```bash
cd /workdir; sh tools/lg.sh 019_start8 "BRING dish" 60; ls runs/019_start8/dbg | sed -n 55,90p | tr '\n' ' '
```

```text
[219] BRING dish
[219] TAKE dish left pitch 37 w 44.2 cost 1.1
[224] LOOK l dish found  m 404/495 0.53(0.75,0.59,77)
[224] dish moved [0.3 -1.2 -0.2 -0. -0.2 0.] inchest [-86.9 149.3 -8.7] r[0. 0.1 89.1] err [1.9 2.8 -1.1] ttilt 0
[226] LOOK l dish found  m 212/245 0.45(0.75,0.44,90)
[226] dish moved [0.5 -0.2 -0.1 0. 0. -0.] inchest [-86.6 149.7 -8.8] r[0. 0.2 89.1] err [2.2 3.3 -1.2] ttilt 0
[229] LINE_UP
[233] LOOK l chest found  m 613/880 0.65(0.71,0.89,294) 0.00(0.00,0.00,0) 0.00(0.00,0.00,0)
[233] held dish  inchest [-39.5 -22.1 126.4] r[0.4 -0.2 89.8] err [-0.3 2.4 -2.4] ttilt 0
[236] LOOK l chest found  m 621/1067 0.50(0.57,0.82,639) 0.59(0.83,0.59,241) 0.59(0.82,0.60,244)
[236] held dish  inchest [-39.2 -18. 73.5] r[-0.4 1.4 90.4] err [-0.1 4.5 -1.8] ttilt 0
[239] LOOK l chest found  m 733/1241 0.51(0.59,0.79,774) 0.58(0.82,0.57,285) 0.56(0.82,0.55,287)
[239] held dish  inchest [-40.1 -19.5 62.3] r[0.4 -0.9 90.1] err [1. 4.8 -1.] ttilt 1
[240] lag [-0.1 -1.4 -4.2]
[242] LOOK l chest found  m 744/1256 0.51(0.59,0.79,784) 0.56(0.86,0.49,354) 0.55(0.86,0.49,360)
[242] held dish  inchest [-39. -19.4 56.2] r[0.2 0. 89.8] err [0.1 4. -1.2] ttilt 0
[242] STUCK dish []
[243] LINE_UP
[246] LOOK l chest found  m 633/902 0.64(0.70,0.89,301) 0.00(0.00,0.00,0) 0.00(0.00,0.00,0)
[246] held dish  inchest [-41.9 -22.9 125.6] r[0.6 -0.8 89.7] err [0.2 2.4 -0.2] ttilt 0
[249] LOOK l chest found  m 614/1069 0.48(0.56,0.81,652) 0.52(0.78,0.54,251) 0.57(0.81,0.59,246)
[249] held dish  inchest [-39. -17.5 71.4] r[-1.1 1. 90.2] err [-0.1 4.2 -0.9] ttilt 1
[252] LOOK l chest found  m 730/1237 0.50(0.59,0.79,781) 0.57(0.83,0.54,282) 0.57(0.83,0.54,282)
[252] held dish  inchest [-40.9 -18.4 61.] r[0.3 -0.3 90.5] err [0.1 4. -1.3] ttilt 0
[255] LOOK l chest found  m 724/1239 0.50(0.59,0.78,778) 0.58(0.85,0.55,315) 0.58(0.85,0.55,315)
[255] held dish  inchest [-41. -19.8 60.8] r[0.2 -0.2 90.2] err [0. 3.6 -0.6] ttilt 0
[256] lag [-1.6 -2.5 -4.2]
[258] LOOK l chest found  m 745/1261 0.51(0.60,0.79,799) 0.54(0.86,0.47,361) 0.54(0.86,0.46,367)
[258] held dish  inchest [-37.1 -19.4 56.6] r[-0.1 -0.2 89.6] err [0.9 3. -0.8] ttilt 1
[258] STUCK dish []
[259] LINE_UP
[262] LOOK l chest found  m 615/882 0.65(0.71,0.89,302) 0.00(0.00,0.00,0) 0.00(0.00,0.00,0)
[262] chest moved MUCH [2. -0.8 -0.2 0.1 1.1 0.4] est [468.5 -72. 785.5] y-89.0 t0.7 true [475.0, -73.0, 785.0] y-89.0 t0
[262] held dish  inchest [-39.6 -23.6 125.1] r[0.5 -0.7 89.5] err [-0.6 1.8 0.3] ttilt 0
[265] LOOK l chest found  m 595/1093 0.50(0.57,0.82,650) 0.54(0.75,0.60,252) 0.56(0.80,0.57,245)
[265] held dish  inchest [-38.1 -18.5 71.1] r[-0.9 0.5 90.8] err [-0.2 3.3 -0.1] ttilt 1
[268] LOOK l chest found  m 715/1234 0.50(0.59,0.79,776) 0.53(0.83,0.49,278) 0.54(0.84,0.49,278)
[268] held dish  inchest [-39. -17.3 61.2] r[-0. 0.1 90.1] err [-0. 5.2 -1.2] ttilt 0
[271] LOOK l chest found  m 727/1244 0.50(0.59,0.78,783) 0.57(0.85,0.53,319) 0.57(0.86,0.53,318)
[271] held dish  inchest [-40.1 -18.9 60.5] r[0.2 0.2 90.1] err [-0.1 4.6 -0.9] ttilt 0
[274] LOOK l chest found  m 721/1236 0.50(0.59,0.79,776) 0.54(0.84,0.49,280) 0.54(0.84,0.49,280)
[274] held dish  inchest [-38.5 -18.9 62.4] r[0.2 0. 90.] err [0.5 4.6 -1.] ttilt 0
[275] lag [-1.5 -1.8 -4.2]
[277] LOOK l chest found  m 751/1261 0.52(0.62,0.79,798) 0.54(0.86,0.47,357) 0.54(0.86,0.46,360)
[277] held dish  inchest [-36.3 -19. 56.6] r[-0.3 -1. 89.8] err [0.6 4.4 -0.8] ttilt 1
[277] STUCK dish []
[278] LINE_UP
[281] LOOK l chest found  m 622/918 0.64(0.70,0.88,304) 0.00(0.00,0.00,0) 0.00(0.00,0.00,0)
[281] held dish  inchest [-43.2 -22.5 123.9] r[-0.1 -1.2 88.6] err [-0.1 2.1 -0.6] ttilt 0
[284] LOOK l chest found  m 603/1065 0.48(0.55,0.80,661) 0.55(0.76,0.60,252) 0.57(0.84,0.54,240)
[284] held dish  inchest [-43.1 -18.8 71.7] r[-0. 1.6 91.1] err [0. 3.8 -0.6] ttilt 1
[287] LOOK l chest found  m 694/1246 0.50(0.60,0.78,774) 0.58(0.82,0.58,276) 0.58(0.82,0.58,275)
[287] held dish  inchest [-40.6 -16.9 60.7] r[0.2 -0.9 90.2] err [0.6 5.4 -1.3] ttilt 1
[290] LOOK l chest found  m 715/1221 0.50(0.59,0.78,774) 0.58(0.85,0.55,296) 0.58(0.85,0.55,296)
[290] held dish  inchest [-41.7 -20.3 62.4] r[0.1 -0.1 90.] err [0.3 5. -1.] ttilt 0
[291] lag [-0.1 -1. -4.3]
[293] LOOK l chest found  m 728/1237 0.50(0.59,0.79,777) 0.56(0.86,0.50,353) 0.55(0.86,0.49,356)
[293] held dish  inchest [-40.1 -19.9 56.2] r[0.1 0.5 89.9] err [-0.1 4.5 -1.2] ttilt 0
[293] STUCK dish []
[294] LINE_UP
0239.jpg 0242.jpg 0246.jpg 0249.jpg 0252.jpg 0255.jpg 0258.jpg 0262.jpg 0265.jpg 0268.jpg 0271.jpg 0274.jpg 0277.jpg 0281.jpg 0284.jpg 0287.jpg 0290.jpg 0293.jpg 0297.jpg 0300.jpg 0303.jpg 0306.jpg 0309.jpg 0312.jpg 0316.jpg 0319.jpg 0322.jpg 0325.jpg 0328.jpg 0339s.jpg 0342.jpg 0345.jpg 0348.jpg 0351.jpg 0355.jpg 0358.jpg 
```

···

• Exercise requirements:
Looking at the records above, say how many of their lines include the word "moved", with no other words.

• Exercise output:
3